Pobres, aleijados, coxos, cegos, estrangeiros, necessitados (todas as categorias de pessoas que, no tempo de Jesus, eram excluídas do templo, consideradas indignas e atingidas pela ignomínia) devem poder ter acesso à nossa mesa; se forem excluídos, a nossa mesa não é uma mesa de acordo com o Evangelho, que pede a partilha do alimento, a acolhida a quem é pobre e último, descartado pela sociedade.
A bem-aventurança que Jesus reserva àquele que convida e hospeda é destinada a pessoas capazes de gratuidade: àquelas que, não recebendo recompensa agora dos convidados, a receberão do próprio Deus!

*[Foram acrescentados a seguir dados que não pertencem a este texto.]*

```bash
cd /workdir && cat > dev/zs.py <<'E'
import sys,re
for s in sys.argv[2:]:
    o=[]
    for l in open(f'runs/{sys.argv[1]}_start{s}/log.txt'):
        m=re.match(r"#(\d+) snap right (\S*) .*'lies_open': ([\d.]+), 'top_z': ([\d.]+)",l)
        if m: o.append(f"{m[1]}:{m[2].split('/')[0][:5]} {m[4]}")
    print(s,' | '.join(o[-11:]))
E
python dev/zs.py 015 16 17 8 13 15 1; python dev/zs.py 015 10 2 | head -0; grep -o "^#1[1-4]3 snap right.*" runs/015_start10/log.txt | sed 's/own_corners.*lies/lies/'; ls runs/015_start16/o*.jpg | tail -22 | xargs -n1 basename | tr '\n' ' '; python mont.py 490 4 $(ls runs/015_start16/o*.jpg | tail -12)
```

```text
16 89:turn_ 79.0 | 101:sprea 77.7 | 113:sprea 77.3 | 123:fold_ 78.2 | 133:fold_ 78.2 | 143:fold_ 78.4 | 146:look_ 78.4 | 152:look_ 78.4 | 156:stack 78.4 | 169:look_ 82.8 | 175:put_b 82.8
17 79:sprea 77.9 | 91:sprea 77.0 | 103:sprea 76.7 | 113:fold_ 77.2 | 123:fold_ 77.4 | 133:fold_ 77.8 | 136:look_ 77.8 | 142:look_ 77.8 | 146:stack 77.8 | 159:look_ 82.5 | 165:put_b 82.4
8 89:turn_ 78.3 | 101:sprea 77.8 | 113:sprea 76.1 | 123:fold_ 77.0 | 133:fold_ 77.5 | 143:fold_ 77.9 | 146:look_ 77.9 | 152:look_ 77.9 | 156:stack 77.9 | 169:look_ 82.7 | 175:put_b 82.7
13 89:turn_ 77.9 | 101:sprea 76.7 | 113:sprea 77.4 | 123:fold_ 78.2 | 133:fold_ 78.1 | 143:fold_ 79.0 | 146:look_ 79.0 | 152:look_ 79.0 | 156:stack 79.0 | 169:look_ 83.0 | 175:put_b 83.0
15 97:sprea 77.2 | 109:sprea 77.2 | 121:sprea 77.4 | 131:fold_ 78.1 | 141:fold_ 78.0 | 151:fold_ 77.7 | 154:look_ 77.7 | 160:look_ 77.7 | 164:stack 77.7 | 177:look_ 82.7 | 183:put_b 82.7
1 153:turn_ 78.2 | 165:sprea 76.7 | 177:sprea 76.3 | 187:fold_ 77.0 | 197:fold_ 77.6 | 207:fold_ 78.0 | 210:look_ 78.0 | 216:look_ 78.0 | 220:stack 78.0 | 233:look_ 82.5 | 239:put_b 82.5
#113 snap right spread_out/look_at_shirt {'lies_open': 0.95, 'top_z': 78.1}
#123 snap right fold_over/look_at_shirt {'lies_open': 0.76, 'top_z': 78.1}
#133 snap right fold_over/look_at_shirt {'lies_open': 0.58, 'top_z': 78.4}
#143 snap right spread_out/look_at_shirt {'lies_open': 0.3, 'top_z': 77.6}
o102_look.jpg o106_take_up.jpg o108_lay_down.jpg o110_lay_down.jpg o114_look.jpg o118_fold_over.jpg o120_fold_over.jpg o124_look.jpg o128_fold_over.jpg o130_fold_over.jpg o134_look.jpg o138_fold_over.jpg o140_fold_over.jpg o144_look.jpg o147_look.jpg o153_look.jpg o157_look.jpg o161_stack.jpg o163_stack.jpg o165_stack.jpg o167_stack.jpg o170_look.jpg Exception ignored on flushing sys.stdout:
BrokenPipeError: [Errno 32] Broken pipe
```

E não nos esqueçamos de que os almoços abertos aos pobres, aos mendicantes de amor, aos pecadores são aqueles dos quais Jesus participava e que ele havia preparado na sua vida. A eucaristia que celebramos, se for aberta somente àqueles que se sentem dignos e justos, enquanto exclui os pobres e os pecadores perdoados, também não é a eucaristia de Cristo, mas sim uma eucaristia “nossa”: um banquete religioso, mas mundano, não de acordo com a lógica do Evangelho!
Sim, o banquete eucarístico é preparado pelo Senhor, que chama a todos, mesmo aqueles que se consideram indignos, porque não é o pecado que se opõe à salvação, mas sim o fato de se considerar “digno”, munido de uma justiça pessoal: isso impede a comunhão com Deus e com os irmãos e irmãs.